2. The injection mold of a mold-sticking prevention product structure according to claim 1, wherein the bi-directional motor (1110) is rotationally driven to the driven bevel gear (1105) through a driving bevel gear (1109), and the driven bevel gear (1105) is screw-driven to the screw positioning column (1107) through a screw hole (1106).

3. The injection mold of the product structure capable of preventing mold clamping according to claim 1, wherein the stationary mold base (2) is fixedly arranged in the base (1), and lower guide holes (3) are symmetrically formed in two sides of the stationary mold base (2).

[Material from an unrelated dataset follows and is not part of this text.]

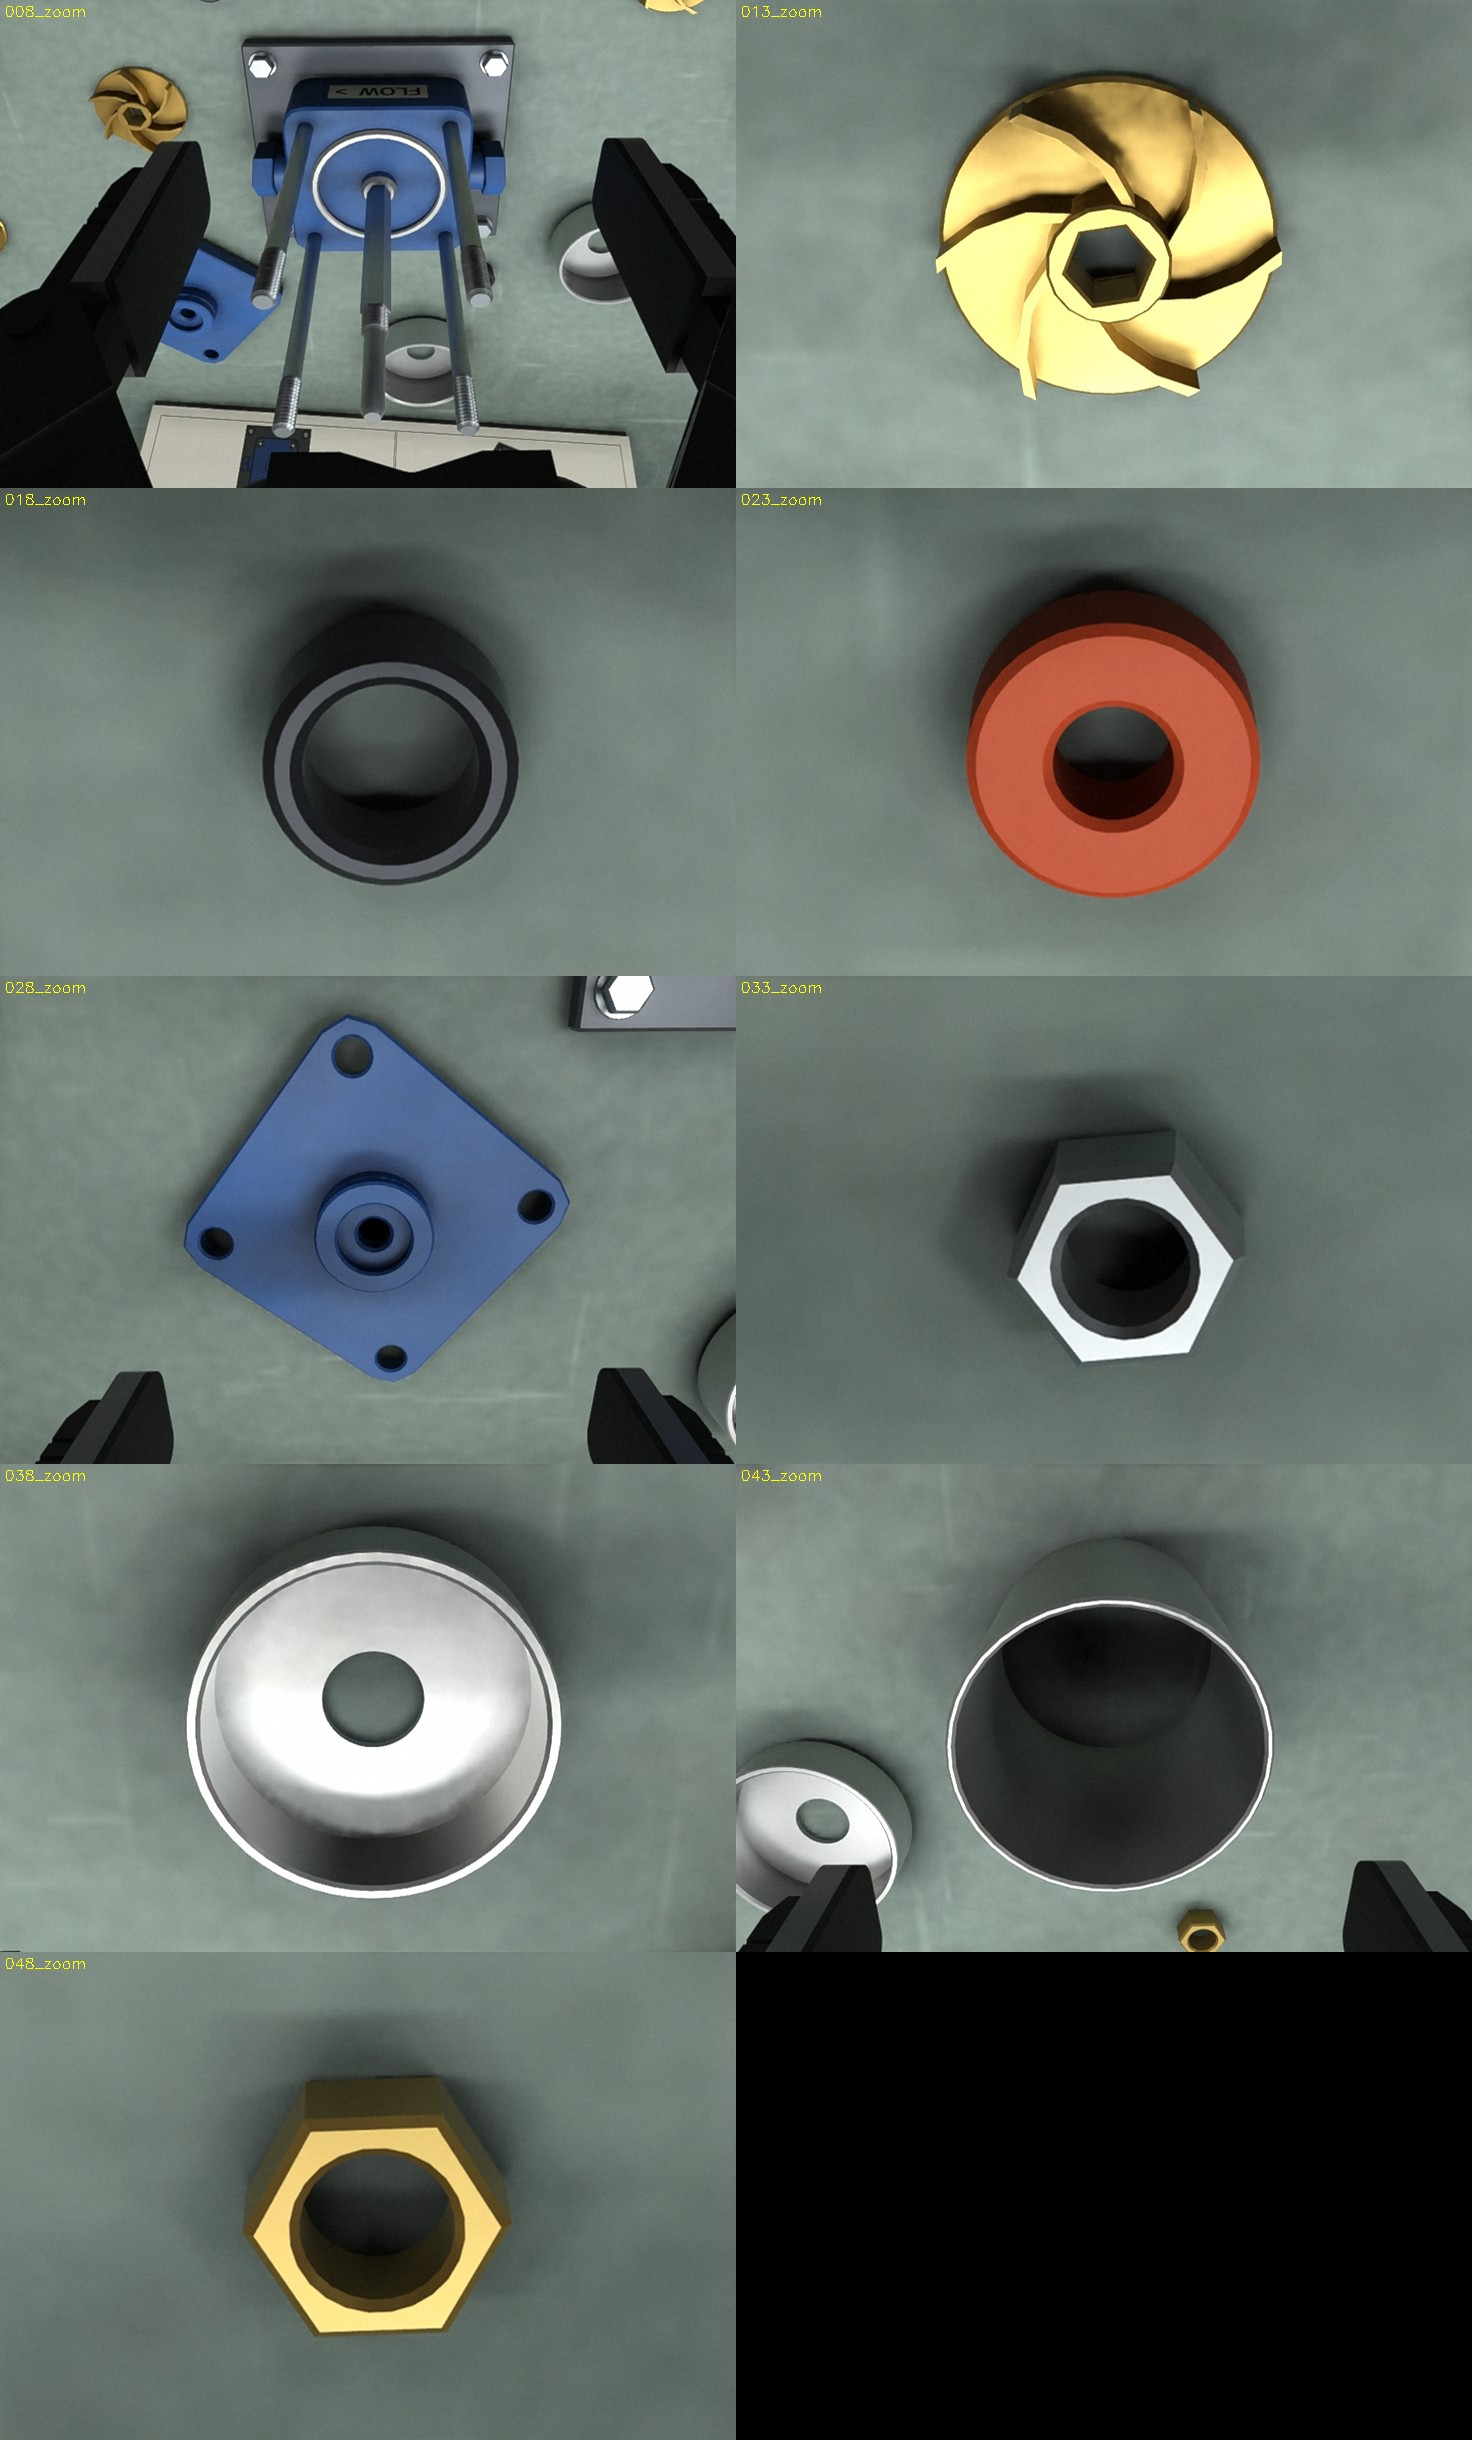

4. An injection mold for a mold-sticking prevention product structure according to claim 3, wherein a travel switch (4) is provided at the inner bottom end of the lower guide hole (3), and the travel switch (4) is matched with a contact at the bottom end of the screw positioning column (1107).

5. The injection mold of the product structure capable of preventing the mold from being blocked according to claim 1, wherein two oil cylinders (7) are fixedly arranged at the bottom end of the end plate (6), and a sliding plate (8) is fixedly connected to the output end of the bottom of each oil cylinder (7).

6. The injection mold of the product structure capable of preventing mold clamping according to claim 5, wherein the sliding plate (8) is in sliding fit with the guide posts (5) on two sides, and a movable mold base (9) is fixedly arranged at the bottom end of the sliding plate (8).

7. The injection mold of claim 6, wherein the upper guide holes (10) are formed through two sides of the movable mold base (9), and the upper guide holes (10), the lower guide holes (3) and the guide sleeve (1103) are located on the same central axis.